Turns out that 1-2% of vaxed cancer patients die in a COVID month, and 1.7-2.7% of unvaxed. Well: those numbers are undeniably different. The RR is about 30% … which, as a sanity check, is pretty much what officials are claiming for vaccine effectiveness in other countries. However, these numbers are not different by the ridiculous orders-of-magnitude that slawa is claiming.

It doesn’t make much difference to the RR if 2022 has more or fewer people dying than 2019. However, if you fiddle around with the vax rate, that makes a difference: if we assume 85:15%, the RR changes to about 2 (because the unvaccinated risk looks worse). At 75:25%, the vaccine looks basically useless. Remember we don’t actually know what the vax coverage is for cancer patients; we can only take an educated guess.

I haven’t attempted to split vaccination status into 1, 2 or 3 doses - we have such a small number of subjects, and the effect of these vaccines is so variable, both for the individual and across time (waning efficacy), that the result would be dominated by noise that can’t be dialled out.
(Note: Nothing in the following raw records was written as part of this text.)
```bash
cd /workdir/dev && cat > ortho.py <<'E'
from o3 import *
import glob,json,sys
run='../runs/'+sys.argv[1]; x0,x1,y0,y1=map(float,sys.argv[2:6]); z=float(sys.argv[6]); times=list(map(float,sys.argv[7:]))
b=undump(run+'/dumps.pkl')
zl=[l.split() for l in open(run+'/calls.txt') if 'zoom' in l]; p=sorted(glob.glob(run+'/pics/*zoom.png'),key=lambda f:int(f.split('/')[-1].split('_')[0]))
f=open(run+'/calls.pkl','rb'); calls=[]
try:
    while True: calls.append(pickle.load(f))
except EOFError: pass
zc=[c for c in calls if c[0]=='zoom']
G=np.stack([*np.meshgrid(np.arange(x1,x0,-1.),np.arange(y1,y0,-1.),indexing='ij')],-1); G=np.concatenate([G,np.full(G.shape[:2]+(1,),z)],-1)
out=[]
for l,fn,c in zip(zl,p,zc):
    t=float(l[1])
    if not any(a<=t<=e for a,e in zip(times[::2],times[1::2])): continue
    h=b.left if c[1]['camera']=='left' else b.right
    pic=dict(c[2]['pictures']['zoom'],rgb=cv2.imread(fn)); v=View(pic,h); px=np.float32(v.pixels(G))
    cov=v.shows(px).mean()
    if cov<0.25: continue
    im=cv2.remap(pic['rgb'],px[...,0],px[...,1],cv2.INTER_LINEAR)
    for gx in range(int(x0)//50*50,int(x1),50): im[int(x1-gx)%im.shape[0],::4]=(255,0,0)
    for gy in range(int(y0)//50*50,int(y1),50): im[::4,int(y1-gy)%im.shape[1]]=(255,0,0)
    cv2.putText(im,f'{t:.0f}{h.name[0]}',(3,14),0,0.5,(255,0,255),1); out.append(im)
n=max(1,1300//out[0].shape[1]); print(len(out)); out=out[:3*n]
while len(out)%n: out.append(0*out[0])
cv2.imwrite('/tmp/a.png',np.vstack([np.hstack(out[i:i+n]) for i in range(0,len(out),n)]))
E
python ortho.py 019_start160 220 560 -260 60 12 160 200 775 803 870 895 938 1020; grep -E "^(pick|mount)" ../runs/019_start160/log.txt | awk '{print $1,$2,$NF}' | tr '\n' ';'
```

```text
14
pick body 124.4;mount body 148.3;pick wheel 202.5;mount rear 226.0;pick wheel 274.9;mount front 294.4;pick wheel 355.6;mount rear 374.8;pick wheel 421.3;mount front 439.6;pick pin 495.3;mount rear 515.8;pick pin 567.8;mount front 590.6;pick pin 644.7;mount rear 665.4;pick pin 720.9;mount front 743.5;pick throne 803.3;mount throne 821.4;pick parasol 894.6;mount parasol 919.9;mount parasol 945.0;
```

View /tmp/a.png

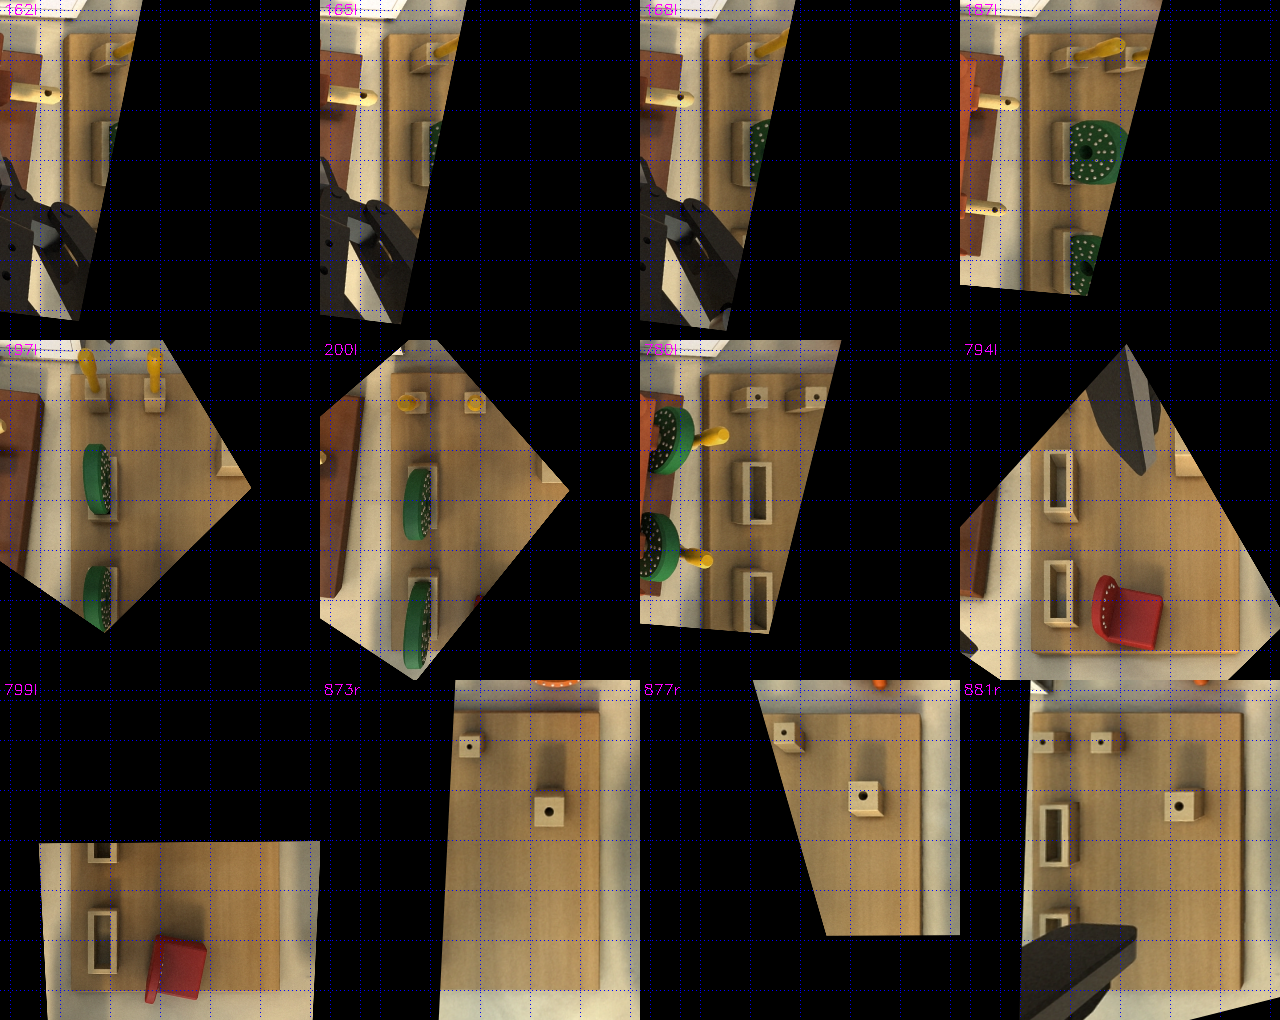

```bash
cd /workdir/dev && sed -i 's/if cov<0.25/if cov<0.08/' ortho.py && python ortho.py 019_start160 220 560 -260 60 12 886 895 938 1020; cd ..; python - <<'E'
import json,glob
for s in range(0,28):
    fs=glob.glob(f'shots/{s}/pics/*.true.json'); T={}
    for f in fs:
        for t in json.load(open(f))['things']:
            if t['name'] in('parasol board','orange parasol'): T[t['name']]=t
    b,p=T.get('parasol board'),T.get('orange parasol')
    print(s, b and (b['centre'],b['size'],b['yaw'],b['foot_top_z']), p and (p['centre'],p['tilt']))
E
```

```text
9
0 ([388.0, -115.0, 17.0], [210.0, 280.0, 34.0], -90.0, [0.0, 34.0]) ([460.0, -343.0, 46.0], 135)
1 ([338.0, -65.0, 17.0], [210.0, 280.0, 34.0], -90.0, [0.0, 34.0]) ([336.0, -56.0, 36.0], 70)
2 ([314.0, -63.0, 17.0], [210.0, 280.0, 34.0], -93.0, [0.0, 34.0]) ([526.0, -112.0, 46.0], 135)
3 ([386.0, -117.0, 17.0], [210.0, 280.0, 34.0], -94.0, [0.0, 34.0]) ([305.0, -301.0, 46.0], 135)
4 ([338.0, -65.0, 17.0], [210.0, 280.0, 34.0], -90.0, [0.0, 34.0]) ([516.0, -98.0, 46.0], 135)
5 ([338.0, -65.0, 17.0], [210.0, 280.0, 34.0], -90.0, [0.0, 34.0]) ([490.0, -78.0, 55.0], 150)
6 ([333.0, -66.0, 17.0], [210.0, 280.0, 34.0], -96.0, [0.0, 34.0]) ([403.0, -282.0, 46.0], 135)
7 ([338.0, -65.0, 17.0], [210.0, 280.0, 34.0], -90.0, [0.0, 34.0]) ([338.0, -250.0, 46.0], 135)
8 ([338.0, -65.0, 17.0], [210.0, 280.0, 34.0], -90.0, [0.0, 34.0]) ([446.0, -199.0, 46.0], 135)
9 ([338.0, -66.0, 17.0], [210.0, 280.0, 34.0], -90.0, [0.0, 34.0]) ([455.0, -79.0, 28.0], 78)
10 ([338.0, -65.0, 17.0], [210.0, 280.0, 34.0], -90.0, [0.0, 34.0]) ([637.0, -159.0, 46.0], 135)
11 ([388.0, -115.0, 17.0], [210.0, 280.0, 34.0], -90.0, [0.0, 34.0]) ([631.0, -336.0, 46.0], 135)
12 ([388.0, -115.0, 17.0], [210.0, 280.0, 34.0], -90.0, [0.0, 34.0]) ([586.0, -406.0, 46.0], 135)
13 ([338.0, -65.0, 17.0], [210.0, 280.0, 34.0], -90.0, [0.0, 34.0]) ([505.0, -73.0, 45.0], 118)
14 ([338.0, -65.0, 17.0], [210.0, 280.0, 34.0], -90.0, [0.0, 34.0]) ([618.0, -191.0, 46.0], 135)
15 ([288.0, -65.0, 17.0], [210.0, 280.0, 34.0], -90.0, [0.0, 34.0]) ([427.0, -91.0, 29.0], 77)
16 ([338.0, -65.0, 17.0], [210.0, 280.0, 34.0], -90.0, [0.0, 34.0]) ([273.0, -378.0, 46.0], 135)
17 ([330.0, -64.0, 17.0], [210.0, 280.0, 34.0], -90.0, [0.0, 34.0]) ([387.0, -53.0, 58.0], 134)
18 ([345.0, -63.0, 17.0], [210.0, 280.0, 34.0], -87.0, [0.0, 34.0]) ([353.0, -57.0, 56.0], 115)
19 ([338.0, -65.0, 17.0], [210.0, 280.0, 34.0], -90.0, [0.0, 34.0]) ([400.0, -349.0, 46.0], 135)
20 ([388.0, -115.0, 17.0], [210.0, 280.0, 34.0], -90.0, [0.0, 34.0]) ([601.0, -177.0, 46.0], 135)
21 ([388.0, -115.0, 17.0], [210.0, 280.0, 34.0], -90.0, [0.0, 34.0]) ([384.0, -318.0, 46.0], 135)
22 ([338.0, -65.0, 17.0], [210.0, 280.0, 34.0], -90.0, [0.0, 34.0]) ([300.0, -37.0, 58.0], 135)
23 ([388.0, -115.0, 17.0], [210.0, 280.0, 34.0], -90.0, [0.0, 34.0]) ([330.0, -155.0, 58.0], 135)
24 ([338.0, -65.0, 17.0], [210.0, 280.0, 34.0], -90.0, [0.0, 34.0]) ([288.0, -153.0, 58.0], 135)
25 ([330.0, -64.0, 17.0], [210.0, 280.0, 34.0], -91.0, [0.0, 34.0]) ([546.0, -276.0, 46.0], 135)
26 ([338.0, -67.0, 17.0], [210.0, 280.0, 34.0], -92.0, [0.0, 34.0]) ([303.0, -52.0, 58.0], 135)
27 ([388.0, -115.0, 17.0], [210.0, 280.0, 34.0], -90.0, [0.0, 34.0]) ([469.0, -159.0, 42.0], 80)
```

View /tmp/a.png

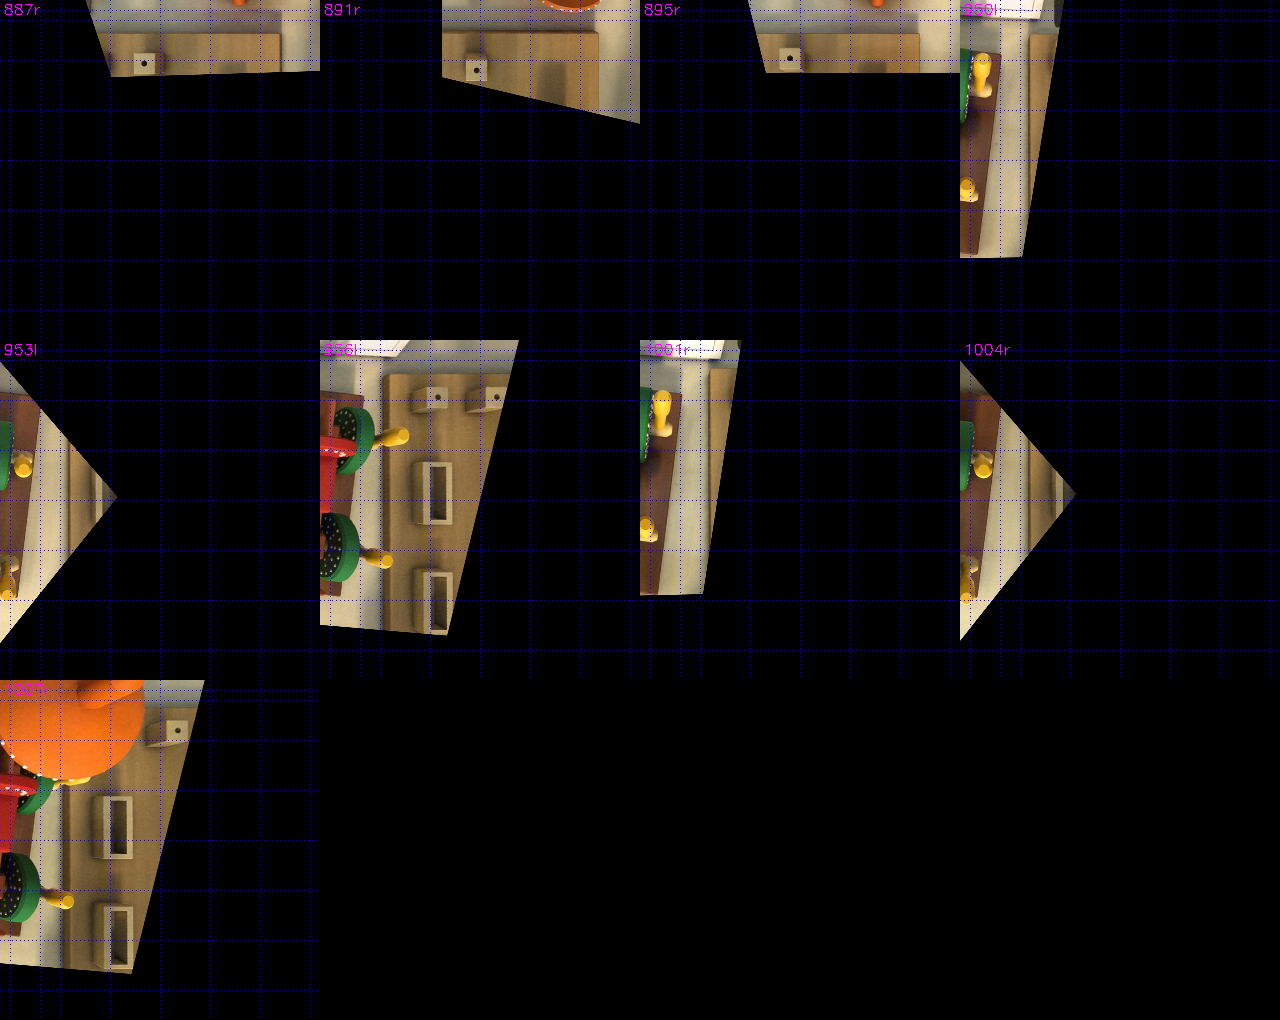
No doubt the goalposts will be hurriedly moved, and the cry will revert to “every life is precious!”. Well, is it really? My uncle died of cancer. Towards the end, he would not have wanted his life prolonged by whatever weeks or months a COVID vaccine might grant you. He was ready to go. I don’t think all this buggering about with numbers accurately captures the human reality behind complex medical decisions - and it should be noted that a lot of people on the COVID spreadsheet (120 of them) were annotated “DNR”. They were ready to go.

I may well have made some arithmetic errors here, since it’s 3am. But I’m fairly sure they’re not as egregious as the misrepresentations I’m attempting to correct.

6 Likes
2 Likes

3 posts were merged into an existing topic: COVID Humbug! (2022 edition)

Maybe a lot of those 3rd/booster shots are wearing off - over 6 months for quite a few now.